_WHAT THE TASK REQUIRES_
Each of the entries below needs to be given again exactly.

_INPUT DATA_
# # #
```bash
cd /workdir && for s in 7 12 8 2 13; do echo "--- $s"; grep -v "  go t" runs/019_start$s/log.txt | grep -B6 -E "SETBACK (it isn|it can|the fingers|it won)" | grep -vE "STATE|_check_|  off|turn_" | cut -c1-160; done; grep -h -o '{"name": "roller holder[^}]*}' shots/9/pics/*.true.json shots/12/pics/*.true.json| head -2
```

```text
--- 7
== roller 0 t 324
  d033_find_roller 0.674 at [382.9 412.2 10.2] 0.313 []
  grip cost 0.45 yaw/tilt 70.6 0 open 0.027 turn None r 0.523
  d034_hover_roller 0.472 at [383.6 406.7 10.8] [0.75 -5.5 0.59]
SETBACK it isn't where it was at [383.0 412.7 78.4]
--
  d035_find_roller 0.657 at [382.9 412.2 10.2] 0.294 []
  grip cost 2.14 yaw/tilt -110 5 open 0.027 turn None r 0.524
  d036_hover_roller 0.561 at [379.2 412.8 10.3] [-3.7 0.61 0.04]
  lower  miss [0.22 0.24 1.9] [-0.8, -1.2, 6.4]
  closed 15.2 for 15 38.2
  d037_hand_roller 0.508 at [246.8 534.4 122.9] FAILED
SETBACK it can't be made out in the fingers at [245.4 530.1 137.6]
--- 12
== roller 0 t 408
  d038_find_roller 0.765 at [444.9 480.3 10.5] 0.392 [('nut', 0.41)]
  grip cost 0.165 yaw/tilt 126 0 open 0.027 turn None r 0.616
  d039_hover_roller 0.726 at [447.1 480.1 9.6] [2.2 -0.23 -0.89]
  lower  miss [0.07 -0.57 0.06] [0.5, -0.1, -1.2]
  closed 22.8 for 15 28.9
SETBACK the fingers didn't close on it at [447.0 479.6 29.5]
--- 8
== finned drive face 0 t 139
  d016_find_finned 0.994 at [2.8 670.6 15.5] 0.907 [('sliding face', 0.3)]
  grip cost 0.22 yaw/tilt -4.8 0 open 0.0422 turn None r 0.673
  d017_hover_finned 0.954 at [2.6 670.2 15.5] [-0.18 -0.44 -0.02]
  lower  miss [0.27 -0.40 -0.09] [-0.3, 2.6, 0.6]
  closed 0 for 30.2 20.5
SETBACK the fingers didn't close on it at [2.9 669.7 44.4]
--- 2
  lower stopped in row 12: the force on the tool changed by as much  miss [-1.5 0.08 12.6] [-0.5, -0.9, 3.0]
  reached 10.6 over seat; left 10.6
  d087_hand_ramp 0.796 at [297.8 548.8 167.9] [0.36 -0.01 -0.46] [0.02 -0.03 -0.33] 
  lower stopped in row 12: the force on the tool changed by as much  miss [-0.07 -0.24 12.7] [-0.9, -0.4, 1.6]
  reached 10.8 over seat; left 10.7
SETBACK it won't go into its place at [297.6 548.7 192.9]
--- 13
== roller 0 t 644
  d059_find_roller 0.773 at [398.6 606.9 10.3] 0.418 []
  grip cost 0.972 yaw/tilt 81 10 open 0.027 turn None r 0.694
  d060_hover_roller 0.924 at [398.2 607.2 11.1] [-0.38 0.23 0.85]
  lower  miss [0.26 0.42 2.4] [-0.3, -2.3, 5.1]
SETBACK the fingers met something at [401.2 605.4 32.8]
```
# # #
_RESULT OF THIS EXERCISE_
```bash
cd /workdir && for s in 7 12 8 2 13; do echo "--- $s"; grep -v "  go t" runs/019_start$s/log.txt | grep -B6 -E "SETBACK (it isn|it can|the fingers|it won)" | grep -vE "STATE|_check_|  off|turn_" | cut -c1-160; done; grep -h -o '{"name": "roller holder[^}]*}' shots/9/pics/*.true.json shots/12/pics/*.true.json| head -2
```

```text
--- 7
== roller 0 t 324
  d033_find_roller 0.674 at [382.9 412.2 10.2] 0.313 []
  grip cost 0.45 yaw/tilt 70.6 0 open 0.027 turn None r 0.523
  d034_hover_roller 0.472 at [383.6 406.7 10.8] [0.75 -5.5 0.59]
SETBACK it isn't where it was at [383.0 412.7 78.4]
--
  d035_find_roller 0.657 at [382.9 412.2 10.2] 0.294 []
  grip cost 2.14 yaw/tilt -110 5 open 0.027 turn None r 0.524
  d036_hover_roller 0.561 at [379.2 412.8 10.3] [-3.7 0.61 0.04]
  lower  miss [0.22 0.24 1.9] [-0.8, -1.2, 6.4]
  closed 15.2 for 15 38.2
  d037_hand_roller 0.508 at [246.8 534.4 122.9] FAILED
SETBACK it can't be made out in the fingers at [245.4 530.1 137.6]
--- 12
== roller 0 t 408
  d038_find_roller 0.765 at [444.9 480.3 10.5] 0.392 [('nut', 0.41)]
  grip cost 0.165 yaw/tilt 126 0 open 0.027 turn None r 0.616
  d039_hover_roller 0.726 at [447.1 480.1 9.6] [2.2 -0.23 -0.89]
  lower  miss [0.07 -0.57 0.06] [0.5, -0.1, -1.2]
  closed 22.8 for 15 28.9
SETBACK the fingers didn't close on it at [447.0 479.6 29.5]
--- 8
== finned drive face 0 t 139
  d016_find_finned 0.994 at [2.8 670.6 15.5] 0.907 [('sliding face', 0.3)]
  grip cost 0.22 yaw/tilt -4.8 0 open 0.0422 turn None r 0.673
  d017_hover_finned 0.954 at [2.6 670.2 15.5] [-0.18 -0.44 -0.02]
  lower  miss [0.27 -0.40 -0.09] [-0.3, 2.6, 0.6]
  closed 0 for 30.2 20.5
SETBACK the fingers didn't close on it at [2.9 669.7 44.4]
--- 2
  lower stopped in row 12: the force on the tool changed by as much  miss [-1.5 0.08 12.6] [-0.5, -0.9, 3.0]
  reached 10.6 over seat; left 10.6
  d087_hand_ramp 0.796 at [297.8 548.8 167.9] [0.36 -0.01 -0.46] [0.02 -0.03 -0.33] 
  lower stopped in row 12: the force on the tool changed by as much  miss [-0.07 -0.24 12.7] [-0.9, -0.4, 1.6]
  reached 10.8 over seat; left 10.7
SETBACK it won't go into its place at [297.6 548.7 192.9]
--- 13
== roller 0 t 644
  d059_find_roller 0.773 at [398.6 606.9 10.3] 0.418 []
  grip cost 0.972 yaw/tilt 81 10 open 0.027 turn None r 0.694
  d060_hover_roller 0.924 at [398.2 607.2 11.1] [-0.38 0.23 0.85]
  lower  miss [0.26 0.42 2.4] [-0.3, -2.3, 5.1]
SETBACK the fingers met something at [401.2 605.4 32.8]
```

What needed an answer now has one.